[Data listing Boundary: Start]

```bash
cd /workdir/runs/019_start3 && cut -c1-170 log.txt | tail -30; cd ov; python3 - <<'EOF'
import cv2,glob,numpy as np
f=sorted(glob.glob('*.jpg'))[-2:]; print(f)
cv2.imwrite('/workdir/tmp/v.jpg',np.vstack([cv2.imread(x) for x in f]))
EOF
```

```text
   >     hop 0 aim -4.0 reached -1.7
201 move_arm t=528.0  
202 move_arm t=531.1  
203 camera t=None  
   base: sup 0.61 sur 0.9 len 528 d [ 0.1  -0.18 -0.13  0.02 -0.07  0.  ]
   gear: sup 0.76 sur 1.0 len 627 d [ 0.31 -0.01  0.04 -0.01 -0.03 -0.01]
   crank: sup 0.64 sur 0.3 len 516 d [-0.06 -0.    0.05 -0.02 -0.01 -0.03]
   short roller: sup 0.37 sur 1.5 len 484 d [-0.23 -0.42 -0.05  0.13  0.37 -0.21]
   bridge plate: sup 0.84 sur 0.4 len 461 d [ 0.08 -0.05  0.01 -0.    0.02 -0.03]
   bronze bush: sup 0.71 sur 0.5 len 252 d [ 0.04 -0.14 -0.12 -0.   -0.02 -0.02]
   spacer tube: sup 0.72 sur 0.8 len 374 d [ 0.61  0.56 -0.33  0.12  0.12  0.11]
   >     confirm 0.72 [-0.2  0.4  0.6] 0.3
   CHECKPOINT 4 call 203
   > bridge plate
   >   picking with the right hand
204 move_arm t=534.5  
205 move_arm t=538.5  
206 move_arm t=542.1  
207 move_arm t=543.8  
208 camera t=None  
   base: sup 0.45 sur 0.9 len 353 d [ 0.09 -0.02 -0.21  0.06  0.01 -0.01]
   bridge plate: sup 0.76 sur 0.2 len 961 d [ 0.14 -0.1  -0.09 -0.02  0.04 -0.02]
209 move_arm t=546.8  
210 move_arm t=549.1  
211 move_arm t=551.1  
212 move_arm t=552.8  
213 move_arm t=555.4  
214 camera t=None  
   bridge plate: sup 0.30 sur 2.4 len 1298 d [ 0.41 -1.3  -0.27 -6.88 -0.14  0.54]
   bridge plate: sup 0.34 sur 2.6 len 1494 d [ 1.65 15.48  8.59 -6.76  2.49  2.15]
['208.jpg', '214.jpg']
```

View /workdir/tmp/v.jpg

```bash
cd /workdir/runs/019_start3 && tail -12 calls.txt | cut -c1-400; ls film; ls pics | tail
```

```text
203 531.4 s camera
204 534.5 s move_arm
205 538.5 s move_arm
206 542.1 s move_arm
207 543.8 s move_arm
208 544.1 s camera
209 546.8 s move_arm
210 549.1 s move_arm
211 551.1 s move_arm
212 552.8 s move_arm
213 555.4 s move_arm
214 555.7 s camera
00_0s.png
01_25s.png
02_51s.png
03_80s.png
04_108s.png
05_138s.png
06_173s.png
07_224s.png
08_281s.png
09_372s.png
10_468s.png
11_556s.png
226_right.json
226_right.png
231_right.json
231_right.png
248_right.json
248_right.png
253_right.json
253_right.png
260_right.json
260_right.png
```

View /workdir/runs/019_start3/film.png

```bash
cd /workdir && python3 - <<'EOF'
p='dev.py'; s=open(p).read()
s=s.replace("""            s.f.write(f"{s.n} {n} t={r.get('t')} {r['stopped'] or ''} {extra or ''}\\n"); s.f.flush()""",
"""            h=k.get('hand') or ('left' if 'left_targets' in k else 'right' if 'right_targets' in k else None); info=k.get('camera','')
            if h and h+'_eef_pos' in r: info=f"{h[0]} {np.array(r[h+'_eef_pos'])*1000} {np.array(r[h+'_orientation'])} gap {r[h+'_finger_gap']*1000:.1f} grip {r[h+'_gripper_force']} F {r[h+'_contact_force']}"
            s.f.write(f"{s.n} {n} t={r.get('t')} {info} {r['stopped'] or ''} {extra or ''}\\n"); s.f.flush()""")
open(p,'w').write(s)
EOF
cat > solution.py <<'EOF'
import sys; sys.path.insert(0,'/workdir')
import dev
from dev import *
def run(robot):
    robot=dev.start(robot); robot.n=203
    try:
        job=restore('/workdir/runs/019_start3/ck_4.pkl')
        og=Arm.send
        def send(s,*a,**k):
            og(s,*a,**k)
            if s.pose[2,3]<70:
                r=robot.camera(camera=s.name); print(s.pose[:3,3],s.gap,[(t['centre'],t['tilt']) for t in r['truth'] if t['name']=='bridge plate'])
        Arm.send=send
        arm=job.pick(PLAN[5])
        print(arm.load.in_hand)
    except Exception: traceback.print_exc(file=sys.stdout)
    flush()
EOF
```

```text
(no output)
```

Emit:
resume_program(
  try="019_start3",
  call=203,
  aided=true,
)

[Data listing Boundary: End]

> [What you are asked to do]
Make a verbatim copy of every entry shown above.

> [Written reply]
```bash
cd /workdir/runs/019_start3 && cut -c1-170 log.txt | tail -30; cd ov; python3 - <<'EOF'
import cv2,glob,numpy as np
f=sorted(glob.glob('*.jpg'))[-2:]; print(f)
cv2.imwrite('/workdir/tmp/v.jpg',np.vstack([cv2.imread(x) for x in f]))
EOF
```

```text
   >     hop 0 aim -4.0 reached -1.7
201 move_arm t=528.0  
202 move_arm t=531.1  
203 camera t=None  
   base: sup 0.61 sur 0.9 len 528 d [ 0.1  -0.18 -0.13  0.02 -0.07  0.  ]
   gear: sup 0.76 sur 1.0 len 627 d [ 0.31 -0.01  0.04 -0.01 -0.03 -0.01]
   crank: sup 0.64 sur 0.3 len 516 d [-0.06 -0.    0.05 -0.02 -0.01 -0.03]
   short roller: sup 0.37 sur 1.5 len 484 d [-0.23 -0.42 -0.05  0.13  0.37 -0.21]
   bridge plate: sup 0.84 sur 0.4 len 461 d [ 0.08 -0.05  0.01 -0.    0.02 -0.03]
   bronze bush: sup 0.71 sur 0.5 len 252 d [ 0.04 -0.14 -0.12 -0.   -0.02 -0.02]
   spacer tube: sup 0.72 sur 0.8 len 374 d [ 0.61  0.56 -0.33  0.12  0.12  0.11]
   >     confirm 0.72 [-0.2  0.4  0.6] 0.3
   CHECKPOINT 4 call 203
   > bridge plate
   >   picking with the right hand
204 move_arm t=534.5  
205 move_arm t=538.5  
206 move_arm t=542.1  
207 move_arm t=543.8  
208 camera t=None  
   base: sup 0.45 sur 0.9 len 353 d [ 0.09 -0.02 -0.21  0.06  0.01 -0.01]
   bridge plate: sup 0.76 sur 0.2 len 961 d [ 0.14 -0.1  -0.09 -0.02  0.04 -0.02]
209 move_arm t=546.8  
210 move_arm t=549.1  
211 move_arm t=551.1  
212 move_arm t=552.8  
213 move_arm t=555.4  
214 camera t=None  
   bridge plate: sup 0.30 sur 2.4 len 1298 d [ 0.41 -1.3  -0.27 -6.88 -0.14  0.54]
   bridge plate: sup 0.34 sur 2.6 len 1494 d [ 1.65 15.48  8.59 -6.76  2.49  2.15]
['208.jpg', '214.jpg']
```

View /workdir/tmp/v.jpg

```bash
cd /workdir/runs/019_start3 && tail -12 calls.txt | cut -c1-400; ls film; ls pics | tail
```

```text
203 531.4 s camera
204 534.5 s move_arm
205 538.5 s move_arm
206 542.1 s move_arm
207 543.8 s move_arm
208 544.1 s camera
209 546.8 s move_arm
210 549.1 s move_arm
211 551.1 s move_arm
212 552.8 s move_arm
213 555.4 s move_arm
214 555.7 s camera
00_0s.png
01_25s.png
02_51s.png
03_80s.png
04_108s.png
05_138s.png
06_173s.png
07_224s.png
08_281s.png
09_372s.png
10_468s.png
11_556s.png
226_right.json
226_right.png
231_right.json
231_right.png
248_right.json
248_right.png
253_right.json
253_right.png
260_right.json
260_right.png
```

View /workdir/runs/019_start3/film.png

```bash
cd /workdir && python3 - <<'EOF'
p='dev.py'; s=open(p).read()
s=s.replace("""            s.f.write(f"{s.n} {n} t={r.get('t')} {r['stopped'] or ''} {extra or ''}\\n"); s.f.flush()""",
"""            h=k.get('hand') or ('left' if 'left_targets' in k else 'right' if 'right_targets' in k else None); info=k.get('camera','')
            if h and h+'_eef_pos' in r: info=f"{h[0]} {np.array(r[h+'_eef_pos'])*1000} {np.array(r[h+'_orientation'])} gap {r[h+'_finger_gap']*1000:.1f} grip {r[h+'_gripper_force']} F {r[h+'_contact_force']}"
            s.f.write(f"{s.n} {n} t={r.get('t')} {info} {r['stopped'] or ''} {extra or ''}\\n"); s.f.flush()""")
open(p,'w').write(s)
EOF
cat > solution.py <<'EOF'
import sys; sys.path.insert(0,'/workdir')
import dev
from dev import *
def run(robot):
    robot=dev.start(robot); robot.n=203
    try:
        job=restore('/workdir/runs/019_start3/ck_4.pkl')
        og=Arm.send
        def send(s,*a,**k):
            og(s,*a,**k)
            if s.pose[2,3]<70:
                r=robot.camera(camera=s.name); print(s.pose[:3,3],s.gap,[(t['centre'],t['tilt']) for t in r['truth'] if t['name']=='bridge plate'])
        Arm.send=send
        arm=job.pick(PLAN[5])
        print(arm.load.in_hand)
    except Exception: traceback.print_exc(file=sys.stdout)
    flush()
EOF
```

```text
(no output)
```

Emit:
resume_program(
  try="019_start3",
  call=203,
  aided=true,
)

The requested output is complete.